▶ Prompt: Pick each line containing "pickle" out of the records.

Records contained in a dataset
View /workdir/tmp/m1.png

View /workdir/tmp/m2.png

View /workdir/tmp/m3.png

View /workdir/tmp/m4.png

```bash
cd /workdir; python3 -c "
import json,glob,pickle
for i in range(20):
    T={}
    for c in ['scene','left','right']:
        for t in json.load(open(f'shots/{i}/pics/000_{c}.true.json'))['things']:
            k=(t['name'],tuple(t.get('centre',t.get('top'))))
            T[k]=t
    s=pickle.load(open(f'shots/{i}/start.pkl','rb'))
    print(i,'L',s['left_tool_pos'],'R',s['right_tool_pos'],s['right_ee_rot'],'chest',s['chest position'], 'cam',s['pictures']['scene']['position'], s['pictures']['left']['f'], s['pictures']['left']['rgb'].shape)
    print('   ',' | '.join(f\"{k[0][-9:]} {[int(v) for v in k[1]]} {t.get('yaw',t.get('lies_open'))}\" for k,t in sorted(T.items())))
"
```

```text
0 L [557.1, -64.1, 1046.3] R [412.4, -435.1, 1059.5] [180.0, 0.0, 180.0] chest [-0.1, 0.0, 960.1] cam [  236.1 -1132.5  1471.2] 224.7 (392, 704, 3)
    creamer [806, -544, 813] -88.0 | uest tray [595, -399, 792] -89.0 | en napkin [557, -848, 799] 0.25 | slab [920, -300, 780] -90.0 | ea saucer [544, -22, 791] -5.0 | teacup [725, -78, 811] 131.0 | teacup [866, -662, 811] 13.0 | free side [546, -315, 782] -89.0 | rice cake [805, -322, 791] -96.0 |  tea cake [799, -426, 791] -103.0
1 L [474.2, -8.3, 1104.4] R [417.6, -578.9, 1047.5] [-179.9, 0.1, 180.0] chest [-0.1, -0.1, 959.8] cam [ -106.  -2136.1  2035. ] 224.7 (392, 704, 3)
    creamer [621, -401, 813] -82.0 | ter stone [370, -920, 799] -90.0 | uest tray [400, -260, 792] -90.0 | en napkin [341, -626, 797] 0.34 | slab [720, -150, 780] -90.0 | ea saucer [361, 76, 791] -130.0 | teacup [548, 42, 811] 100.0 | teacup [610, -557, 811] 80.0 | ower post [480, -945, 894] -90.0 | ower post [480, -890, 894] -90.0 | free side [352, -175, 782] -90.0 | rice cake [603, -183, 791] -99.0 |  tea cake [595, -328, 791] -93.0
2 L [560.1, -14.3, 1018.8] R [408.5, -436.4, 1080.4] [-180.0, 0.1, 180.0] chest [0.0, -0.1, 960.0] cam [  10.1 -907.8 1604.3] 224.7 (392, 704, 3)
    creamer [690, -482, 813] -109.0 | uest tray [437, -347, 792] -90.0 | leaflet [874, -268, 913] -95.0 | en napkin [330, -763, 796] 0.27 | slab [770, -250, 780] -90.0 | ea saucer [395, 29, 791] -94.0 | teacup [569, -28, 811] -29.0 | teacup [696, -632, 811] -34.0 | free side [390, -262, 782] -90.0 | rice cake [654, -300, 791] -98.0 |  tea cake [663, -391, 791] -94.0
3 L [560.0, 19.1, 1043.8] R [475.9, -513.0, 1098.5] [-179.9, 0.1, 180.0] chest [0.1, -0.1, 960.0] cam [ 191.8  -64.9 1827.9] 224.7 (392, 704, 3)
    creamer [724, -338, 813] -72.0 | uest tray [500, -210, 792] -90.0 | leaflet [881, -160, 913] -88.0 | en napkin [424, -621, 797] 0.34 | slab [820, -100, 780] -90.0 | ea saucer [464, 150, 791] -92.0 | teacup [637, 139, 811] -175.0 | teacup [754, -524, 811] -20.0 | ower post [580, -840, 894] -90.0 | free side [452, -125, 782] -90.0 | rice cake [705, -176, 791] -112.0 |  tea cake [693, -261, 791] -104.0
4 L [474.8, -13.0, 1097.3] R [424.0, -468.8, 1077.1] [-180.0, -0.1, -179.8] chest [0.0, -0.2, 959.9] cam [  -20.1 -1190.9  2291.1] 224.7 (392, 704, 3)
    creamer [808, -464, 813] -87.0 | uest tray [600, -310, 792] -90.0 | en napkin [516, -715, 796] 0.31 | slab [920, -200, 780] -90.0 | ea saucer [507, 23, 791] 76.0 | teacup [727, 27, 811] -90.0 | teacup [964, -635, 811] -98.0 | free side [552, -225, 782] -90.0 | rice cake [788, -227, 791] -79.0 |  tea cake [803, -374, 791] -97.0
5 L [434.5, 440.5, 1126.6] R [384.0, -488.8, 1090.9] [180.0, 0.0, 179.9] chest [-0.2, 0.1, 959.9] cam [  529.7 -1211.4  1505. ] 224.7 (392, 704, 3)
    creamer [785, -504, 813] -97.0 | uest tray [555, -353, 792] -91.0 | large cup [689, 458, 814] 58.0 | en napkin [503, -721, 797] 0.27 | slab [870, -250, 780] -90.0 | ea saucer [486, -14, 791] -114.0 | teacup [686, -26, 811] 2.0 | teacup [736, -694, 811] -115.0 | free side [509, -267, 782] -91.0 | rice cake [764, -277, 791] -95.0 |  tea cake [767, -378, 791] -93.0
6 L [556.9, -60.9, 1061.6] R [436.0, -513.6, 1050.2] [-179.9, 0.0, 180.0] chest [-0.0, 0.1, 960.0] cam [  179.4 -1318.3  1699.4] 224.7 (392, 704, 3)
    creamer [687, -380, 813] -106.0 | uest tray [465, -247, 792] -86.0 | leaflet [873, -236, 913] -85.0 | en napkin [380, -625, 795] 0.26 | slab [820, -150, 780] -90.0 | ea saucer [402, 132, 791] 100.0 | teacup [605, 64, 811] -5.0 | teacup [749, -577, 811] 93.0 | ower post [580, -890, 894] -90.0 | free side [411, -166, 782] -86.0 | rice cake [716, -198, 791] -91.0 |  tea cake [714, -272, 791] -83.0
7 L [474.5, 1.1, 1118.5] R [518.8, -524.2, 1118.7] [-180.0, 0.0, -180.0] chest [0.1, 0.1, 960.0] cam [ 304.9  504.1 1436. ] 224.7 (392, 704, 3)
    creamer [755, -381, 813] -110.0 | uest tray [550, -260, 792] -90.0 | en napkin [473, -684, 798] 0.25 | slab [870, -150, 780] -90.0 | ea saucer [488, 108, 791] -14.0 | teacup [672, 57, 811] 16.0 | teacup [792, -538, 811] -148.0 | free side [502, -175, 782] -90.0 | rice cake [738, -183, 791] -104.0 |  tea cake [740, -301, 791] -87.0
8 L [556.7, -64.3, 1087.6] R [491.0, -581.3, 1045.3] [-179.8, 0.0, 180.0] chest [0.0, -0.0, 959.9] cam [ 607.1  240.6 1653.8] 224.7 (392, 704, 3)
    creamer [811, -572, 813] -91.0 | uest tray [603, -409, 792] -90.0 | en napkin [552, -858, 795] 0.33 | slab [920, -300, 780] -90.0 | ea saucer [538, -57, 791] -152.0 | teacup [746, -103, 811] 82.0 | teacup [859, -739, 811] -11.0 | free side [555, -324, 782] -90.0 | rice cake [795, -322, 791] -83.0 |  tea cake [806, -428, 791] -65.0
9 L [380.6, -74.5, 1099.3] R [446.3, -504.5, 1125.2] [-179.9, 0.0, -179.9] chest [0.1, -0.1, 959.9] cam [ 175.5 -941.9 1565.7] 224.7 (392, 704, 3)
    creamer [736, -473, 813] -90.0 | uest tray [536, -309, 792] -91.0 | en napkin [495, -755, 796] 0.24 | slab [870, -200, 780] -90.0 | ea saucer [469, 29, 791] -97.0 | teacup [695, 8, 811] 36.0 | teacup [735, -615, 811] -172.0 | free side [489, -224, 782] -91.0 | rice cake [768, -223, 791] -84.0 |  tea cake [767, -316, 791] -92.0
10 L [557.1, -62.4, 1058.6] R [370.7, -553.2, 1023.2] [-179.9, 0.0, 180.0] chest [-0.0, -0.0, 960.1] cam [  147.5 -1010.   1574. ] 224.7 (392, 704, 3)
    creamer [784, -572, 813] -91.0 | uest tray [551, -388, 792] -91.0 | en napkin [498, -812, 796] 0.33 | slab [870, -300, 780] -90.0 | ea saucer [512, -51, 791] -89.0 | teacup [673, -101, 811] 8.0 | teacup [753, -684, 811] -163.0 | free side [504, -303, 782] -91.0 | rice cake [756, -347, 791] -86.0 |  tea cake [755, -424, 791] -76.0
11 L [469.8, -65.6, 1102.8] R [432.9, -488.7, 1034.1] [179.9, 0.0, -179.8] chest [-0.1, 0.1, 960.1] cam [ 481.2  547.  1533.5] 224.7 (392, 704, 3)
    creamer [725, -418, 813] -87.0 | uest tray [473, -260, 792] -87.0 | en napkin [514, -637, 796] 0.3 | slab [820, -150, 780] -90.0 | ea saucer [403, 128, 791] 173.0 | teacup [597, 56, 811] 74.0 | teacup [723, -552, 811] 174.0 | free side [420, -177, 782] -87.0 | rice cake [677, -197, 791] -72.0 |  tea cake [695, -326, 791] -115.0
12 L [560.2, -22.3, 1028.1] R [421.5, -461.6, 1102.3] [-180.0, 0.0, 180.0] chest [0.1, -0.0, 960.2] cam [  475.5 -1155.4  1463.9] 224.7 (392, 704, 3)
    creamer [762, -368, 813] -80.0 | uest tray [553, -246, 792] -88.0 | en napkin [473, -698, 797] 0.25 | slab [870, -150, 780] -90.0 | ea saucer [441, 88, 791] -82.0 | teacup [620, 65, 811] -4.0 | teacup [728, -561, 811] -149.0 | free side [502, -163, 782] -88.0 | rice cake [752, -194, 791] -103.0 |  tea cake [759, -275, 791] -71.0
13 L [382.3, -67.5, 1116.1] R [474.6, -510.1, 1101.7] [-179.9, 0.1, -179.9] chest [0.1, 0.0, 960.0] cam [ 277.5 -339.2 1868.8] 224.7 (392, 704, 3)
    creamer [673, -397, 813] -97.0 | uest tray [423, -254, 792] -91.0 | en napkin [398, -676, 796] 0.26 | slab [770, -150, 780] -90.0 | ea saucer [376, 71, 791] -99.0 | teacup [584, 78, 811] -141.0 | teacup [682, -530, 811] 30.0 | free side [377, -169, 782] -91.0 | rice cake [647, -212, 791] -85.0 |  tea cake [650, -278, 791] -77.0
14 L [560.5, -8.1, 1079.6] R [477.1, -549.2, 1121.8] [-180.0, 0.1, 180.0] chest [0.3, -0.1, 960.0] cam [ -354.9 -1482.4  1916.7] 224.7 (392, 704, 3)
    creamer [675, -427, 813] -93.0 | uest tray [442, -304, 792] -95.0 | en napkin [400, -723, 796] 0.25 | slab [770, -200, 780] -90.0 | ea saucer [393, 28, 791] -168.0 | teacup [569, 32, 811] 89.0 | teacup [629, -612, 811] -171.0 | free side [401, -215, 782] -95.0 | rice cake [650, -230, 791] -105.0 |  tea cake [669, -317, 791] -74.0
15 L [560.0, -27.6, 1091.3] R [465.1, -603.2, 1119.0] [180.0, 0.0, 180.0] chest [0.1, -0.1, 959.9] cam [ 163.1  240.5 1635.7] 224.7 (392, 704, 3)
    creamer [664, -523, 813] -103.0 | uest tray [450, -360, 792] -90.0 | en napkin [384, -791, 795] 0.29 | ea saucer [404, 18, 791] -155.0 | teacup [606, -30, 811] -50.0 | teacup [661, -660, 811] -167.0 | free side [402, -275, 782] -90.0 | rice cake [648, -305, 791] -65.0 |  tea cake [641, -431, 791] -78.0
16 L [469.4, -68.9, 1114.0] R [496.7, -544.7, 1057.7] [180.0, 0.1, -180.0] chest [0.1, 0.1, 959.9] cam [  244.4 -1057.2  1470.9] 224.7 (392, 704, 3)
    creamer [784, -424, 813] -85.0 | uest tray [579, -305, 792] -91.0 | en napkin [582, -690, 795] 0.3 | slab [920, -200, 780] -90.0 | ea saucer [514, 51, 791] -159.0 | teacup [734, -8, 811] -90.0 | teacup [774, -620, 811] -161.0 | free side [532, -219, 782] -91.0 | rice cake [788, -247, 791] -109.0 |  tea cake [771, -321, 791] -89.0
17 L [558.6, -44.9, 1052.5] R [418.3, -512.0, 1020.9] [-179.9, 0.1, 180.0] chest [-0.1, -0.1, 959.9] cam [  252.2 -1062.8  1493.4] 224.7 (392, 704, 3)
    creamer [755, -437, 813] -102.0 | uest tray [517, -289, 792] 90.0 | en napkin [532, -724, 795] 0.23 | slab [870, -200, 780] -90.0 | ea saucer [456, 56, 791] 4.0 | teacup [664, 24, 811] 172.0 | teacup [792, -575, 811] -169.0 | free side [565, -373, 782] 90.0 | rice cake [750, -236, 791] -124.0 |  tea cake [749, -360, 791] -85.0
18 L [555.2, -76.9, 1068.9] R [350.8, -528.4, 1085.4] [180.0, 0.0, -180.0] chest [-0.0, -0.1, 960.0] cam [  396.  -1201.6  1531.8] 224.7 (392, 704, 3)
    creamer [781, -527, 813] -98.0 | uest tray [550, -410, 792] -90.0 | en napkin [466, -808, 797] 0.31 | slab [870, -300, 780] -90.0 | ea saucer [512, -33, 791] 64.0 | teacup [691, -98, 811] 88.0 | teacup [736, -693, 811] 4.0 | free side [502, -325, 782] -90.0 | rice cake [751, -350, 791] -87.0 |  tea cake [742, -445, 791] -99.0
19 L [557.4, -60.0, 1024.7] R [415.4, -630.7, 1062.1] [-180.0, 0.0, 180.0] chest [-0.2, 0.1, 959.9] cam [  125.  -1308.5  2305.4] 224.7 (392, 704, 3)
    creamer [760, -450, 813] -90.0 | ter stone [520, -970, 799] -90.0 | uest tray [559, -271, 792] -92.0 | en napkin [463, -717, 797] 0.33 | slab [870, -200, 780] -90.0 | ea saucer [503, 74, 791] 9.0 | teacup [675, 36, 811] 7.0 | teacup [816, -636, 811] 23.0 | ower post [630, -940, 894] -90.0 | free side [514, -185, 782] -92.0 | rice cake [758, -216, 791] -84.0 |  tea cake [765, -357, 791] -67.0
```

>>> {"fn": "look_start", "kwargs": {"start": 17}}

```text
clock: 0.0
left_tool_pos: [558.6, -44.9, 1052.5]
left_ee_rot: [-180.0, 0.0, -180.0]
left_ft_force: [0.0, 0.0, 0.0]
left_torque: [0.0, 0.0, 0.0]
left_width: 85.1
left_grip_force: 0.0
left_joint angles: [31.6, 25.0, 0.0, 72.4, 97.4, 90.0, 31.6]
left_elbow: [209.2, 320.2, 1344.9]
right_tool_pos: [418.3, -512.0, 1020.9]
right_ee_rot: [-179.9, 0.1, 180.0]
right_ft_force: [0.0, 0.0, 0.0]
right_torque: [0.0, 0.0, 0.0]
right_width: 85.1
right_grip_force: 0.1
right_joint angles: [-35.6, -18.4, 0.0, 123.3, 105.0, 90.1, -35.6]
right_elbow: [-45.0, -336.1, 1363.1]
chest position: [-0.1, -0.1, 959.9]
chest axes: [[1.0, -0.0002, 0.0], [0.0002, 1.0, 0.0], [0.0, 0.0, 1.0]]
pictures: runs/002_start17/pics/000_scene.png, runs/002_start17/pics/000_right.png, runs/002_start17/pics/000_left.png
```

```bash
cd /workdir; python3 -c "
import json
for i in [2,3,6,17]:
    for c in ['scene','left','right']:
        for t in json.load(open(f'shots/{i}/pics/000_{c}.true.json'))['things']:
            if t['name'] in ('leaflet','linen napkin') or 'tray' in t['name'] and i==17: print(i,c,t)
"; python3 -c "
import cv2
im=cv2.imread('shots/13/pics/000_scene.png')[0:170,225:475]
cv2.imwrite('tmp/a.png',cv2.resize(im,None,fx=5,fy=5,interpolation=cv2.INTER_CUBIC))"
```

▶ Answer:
import json,glob,pickle
    s=pickle.load(open(f'shots/{i}/start.pkl','rb'))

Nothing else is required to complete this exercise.